After the settlement agreement was signed, Mr. Holland began a diligent effort to recoup his fees and costs from Defendant. (See Holland Letters dated Sept. 12, 2000, Sept. 29, 2000, Oct. 6, 2000, attached to Holland Aff. As Exs. E, G, H.) Defendant consistently rejected Plaintiffs' request for fees, on the grounds that they were not "prevailing parties" within the meaning of 20 U.S.C. § 1415, because the relief Plaintiffs obtained via mediation was no different than the relief they had been offered by the Board prior to the commencement of the due process proceeding. (See, e.g., Sept. 25, 2000 Tosti Let., Holland Aff. Ex. F.)

Given Defendant's repeated refusals to pay for Plaintiffs' legal fees, Plaintiffs commenced this action for attorneys' fees on October 24, 2000. Plaintiffs hope to recoup all of their legal expenses incurred to date (approximately $11,542.32 at last report), as well as Dr. Handleman's "expert witness fee" of $2,000.

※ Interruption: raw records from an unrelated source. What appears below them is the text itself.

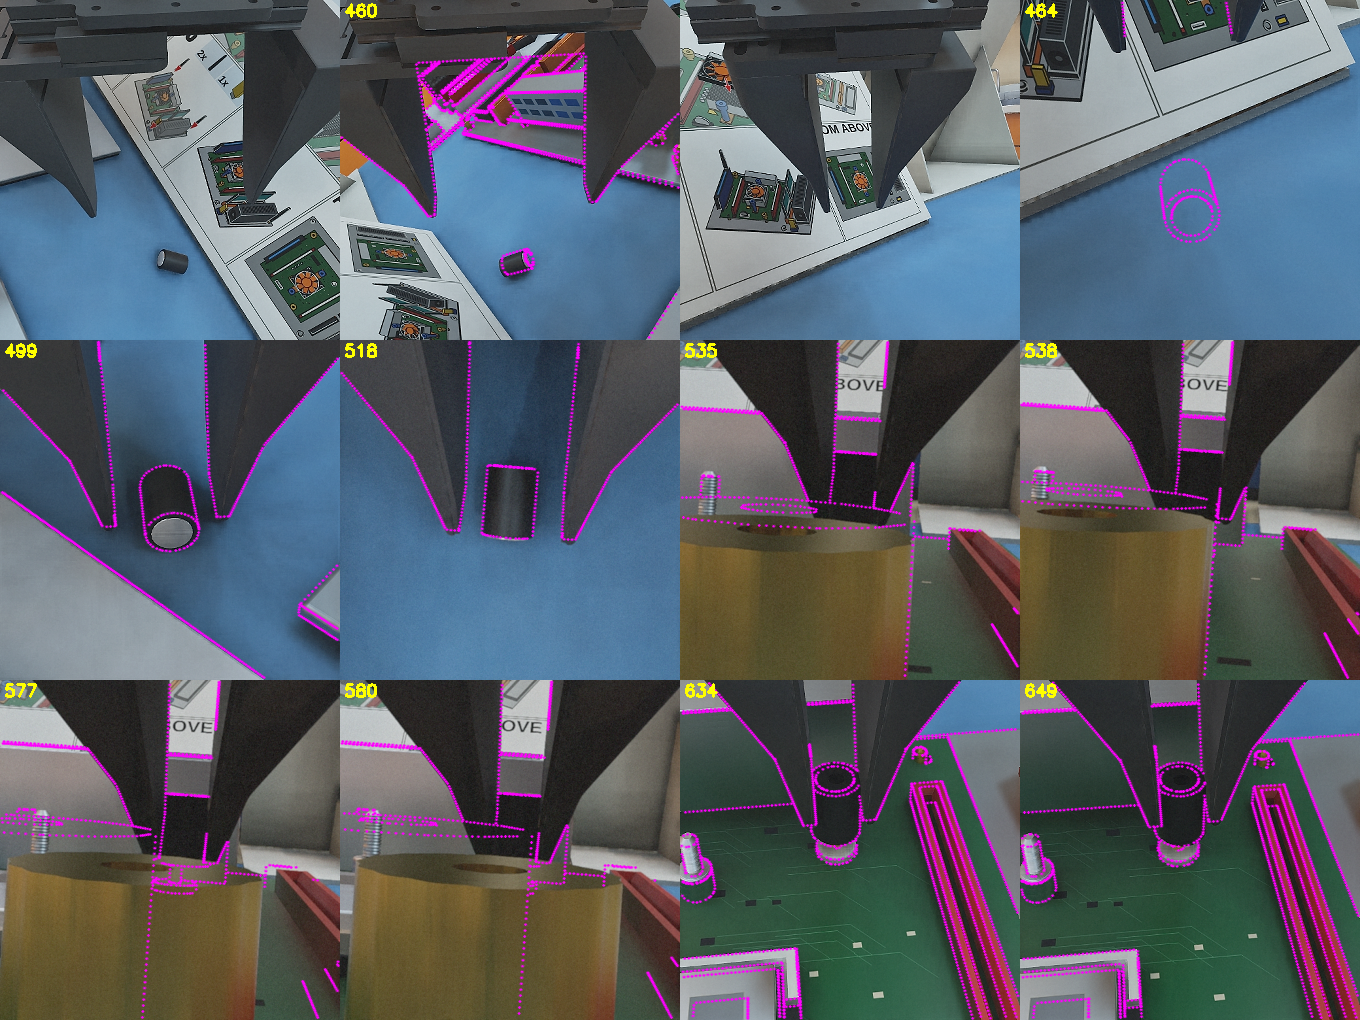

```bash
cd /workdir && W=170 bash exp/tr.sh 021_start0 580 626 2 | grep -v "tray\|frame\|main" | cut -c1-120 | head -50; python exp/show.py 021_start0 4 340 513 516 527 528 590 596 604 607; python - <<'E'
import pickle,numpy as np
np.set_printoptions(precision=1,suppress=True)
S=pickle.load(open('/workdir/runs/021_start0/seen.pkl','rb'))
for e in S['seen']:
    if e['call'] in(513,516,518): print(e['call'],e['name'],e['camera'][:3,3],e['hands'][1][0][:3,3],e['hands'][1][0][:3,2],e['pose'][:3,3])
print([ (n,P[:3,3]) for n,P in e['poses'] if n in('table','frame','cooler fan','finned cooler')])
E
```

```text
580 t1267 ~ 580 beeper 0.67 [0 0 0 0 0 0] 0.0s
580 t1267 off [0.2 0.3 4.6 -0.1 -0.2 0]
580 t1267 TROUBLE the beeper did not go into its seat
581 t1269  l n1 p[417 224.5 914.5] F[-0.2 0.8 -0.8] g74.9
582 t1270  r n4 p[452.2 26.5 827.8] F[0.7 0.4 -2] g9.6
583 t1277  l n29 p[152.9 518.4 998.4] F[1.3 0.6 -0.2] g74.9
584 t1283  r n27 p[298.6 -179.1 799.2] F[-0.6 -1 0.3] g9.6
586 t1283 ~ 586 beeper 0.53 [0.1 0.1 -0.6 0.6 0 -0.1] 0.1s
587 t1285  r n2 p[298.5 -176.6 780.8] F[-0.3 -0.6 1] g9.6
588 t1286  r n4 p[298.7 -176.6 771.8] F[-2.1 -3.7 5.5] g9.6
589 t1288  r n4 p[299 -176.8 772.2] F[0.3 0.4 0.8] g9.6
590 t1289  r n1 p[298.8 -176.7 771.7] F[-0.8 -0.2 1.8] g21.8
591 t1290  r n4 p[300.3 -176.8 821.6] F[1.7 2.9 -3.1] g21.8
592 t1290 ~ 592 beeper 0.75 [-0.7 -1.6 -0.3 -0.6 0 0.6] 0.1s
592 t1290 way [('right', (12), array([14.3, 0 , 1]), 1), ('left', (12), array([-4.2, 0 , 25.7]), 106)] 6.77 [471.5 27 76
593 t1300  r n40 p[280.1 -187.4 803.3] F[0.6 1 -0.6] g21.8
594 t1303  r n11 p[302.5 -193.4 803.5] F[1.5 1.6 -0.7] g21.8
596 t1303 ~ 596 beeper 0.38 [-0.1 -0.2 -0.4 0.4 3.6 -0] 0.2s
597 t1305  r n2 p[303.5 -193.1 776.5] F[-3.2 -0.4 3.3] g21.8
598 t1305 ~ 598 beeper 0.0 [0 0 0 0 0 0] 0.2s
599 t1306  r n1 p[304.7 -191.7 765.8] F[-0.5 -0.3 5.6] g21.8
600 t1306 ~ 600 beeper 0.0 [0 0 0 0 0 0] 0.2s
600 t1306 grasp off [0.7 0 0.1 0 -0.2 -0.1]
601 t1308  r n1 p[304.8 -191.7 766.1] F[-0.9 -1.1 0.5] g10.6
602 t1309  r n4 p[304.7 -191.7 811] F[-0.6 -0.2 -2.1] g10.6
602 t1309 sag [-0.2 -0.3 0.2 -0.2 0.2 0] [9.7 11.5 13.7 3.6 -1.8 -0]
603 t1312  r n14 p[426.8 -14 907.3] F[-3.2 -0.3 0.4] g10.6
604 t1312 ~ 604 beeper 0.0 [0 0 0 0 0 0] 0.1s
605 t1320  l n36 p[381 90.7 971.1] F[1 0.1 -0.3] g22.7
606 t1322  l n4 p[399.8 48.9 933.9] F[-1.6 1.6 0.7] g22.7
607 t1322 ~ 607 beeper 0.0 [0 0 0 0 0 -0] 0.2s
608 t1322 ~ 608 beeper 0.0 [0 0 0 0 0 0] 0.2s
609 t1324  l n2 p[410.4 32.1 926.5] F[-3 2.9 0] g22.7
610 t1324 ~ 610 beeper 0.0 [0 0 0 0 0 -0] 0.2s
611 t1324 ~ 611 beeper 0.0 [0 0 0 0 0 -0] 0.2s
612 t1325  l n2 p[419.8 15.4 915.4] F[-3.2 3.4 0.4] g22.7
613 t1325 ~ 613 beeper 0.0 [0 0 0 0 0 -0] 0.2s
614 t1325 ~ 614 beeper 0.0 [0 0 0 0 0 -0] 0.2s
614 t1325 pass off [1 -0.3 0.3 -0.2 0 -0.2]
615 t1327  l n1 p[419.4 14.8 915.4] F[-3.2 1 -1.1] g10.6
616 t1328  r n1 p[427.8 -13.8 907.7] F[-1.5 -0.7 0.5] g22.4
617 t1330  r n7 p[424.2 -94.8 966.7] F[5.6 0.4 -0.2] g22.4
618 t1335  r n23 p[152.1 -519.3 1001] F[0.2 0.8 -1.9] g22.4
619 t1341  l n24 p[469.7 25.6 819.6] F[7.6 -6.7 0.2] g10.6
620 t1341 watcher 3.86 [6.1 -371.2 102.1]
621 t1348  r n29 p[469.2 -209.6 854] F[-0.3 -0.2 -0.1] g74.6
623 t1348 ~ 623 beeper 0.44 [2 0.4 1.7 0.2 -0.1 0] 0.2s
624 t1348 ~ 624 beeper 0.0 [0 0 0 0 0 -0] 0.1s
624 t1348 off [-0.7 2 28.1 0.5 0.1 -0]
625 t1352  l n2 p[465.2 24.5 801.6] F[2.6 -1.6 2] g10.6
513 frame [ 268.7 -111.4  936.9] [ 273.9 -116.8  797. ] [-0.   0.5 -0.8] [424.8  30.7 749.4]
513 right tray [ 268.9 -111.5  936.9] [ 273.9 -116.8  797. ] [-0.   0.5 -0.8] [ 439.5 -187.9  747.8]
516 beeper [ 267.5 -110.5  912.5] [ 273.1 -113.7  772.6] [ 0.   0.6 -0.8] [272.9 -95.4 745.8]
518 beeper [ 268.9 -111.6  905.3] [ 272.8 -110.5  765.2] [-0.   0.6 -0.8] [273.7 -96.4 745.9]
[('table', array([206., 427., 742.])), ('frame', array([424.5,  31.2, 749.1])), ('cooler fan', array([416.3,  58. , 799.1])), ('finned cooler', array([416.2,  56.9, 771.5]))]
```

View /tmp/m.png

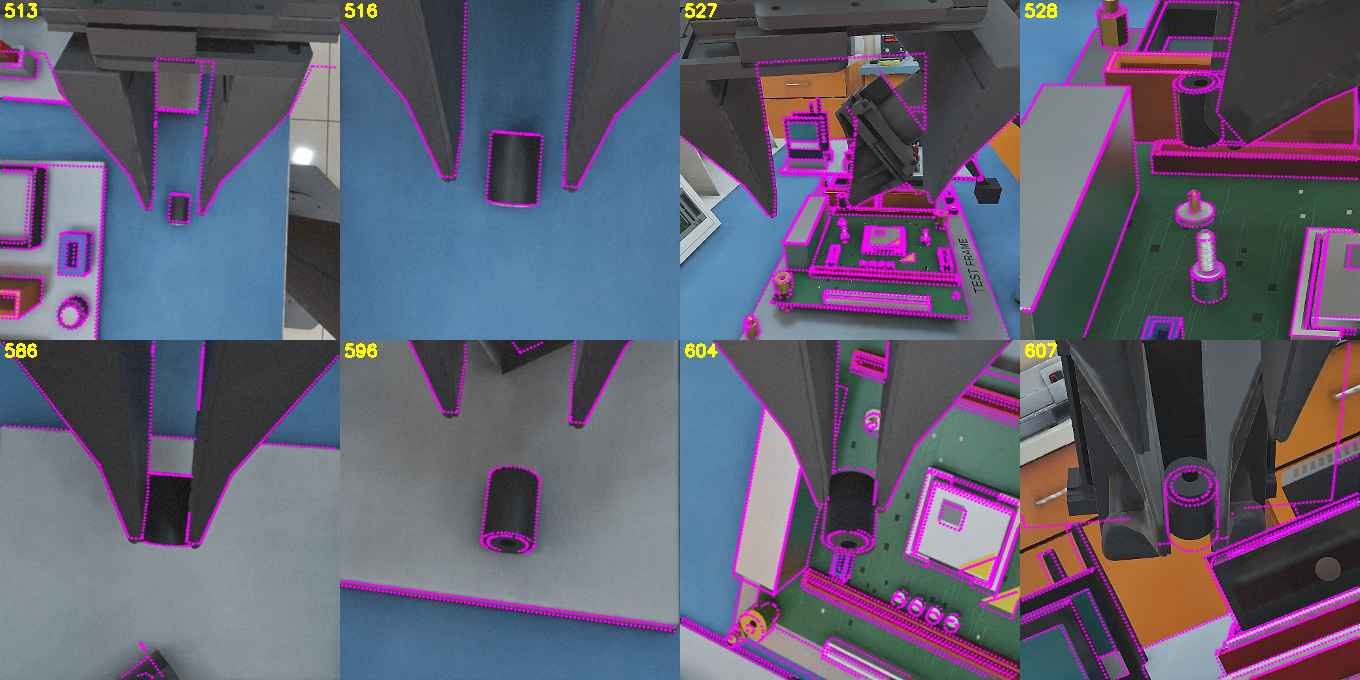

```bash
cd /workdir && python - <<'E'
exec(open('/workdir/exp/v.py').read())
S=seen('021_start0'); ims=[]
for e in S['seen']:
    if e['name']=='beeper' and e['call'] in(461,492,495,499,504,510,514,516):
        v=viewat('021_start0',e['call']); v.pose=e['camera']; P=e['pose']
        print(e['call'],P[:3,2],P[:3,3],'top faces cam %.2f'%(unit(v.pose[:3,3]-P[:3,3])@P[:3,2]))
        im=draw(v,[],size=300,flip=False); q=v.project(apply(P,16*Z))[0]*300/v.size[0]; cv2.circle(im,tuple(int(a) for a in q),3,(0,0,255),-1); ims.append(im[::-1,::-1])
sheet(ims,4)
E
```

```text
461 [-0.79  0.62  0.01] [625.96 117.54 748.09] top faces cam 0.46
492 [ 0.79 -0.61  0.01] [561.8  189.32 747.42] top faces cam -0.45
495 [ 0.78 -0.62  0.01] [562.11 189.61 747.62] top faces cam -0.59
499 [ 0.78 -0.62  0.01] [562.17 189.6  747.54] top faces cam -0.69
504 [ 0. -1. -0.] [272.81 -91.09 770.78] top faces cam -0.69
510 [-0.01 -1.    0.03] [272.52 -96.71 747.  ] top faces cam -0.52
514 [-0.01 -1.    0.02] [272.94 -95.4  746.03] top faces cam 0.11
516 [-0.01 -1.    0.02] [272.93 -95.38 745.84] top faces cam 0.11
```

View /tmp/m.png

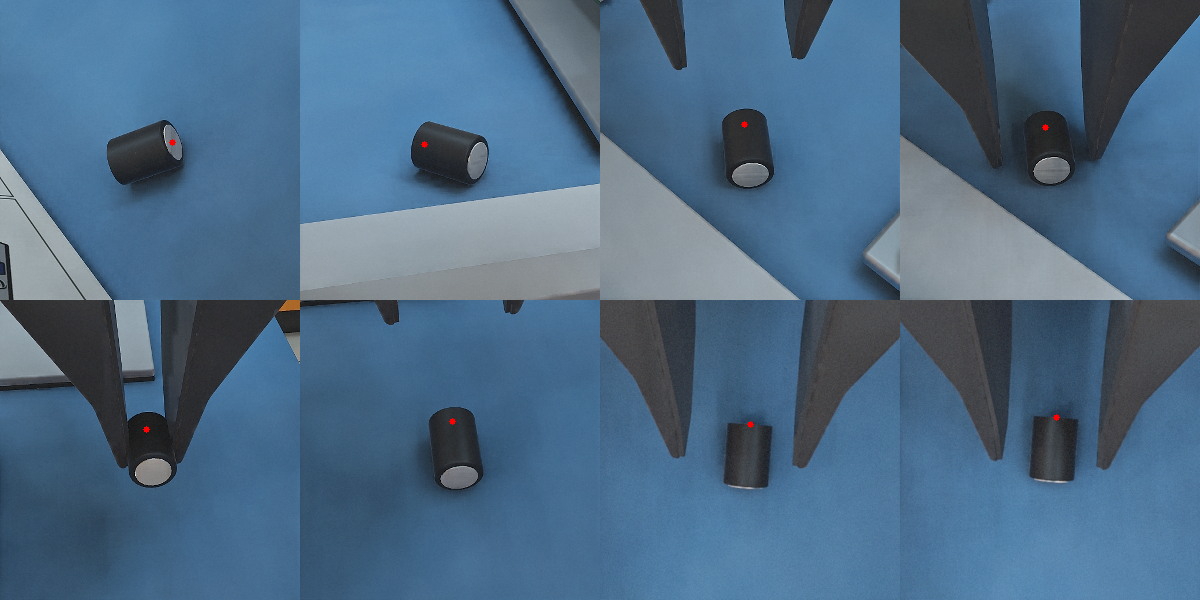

Defendant argues that Plaintiffs are not entitled to recover any attorneys' fees, and are not entitled to recover Dr. Handleman's fee. Critical to Plaintiffs' motion for summary judgment (and in fact to this entire attorneys' fees action), are the events that occurred between July 7, 2000 (the date Defendants were sent Dr. Handleman's recommendations) and August 7, 2000 (the date Plaintiffs filed their Due Process Petition). According to Plaintiffs, during that period their efforts to informally resolve the matter failed, as evidenced by the fact that Defendant never made a written offer to settle the case, and never provided Plaintiffs with a revised IEP for the 2000-2001 school year.

Defendant paints a different picture. Mr. Tosti, Defendant's attorney, has represented to the Court that he spoke with Mr. Holland prior to the filing of the Petition for Due Process. (Tosti Aff. ¶ 4.) According to Mr. Tosti, he told Mr. Holland that Defendant intended to implement the programmatic changes set forth in the Dr. Handleman's report. (Id.) Specifically, Mr. Tosti "advised Mr. Holland that the Board, through its Child Study Team, was willing to implement the programmatic changes suggested by the parents' expert, Dr. Handleman, because the Team felt comfortable with these changes from an education standpoint, and wished to avoid having this dispute escalate into costly litigation." (Tosti Aff. ¶ 7.)

Defendant originally submitted its opposition to Plaintiffs' motion for summary judgment by way of a pair of certifications. (see Certification of Robert M. Tosti in Opposition to Plaintiffs' Motion for Summary Judgment; Certification of Lisa M. Atunes in Opposition to Plaintiffs' Motion for Summary Judgment.) Because neither certification complied with the requirements of F.R.C.P. 56(e) or 28 U.S.C.A. § 1746, Plaintiffs objected to any consideration of the certifications by the Court. See United States v. Branella, 972 F. Supp. 294, 300 (D.N.J. 1997) (defective certifications should not be considered in opposition to a motion for summary judgment).
In the interests of fairness, the Court gave Defendant leave to re-submit its Certifications in conformance with the Rules. Accordingly, Defendant has submitted a pair of Affidavits that are identical in substance to Defendant's original certifications.
Plaintiffs have formally opposed the Court's decision to grant Defendant leave to correct the defective submissions, and argue that the Court should not consider the Affidavits' contents. Plaintiffs argue that Defendant had a substantial period of time within which to correct the problems on its own, and that permitting the late submissions would make the Court's motion practice rules irrelevant. The Court disagrees. The new Affidavits are identical in substance to the original defective certifications. Of central importance, at the time this motion was originally briefed Plaintiffs submitted a Supplemental Affidavit of D.R. and C.R. that was directly responsive to the contents of Defendant's defective certifications. Given that fact, Plaintiffs will not be prejudiced if Defendants are allowed to cure a purely technical pleading error. If anything, Defendant would have been prejudiced if the Court had excluded their defense on the basis of a technical mistake made by their counsel.
Plaintiffs have also objected to the substance of the certifications/affidavits, on the grounds that they primarily contain legal conclusions and statements beyond the personal knowledge of the affiants. The Court agrees with this objection, and will not consider those portions of the affidavits that could not reasonably have been based upon the personal knowledge of the affiant.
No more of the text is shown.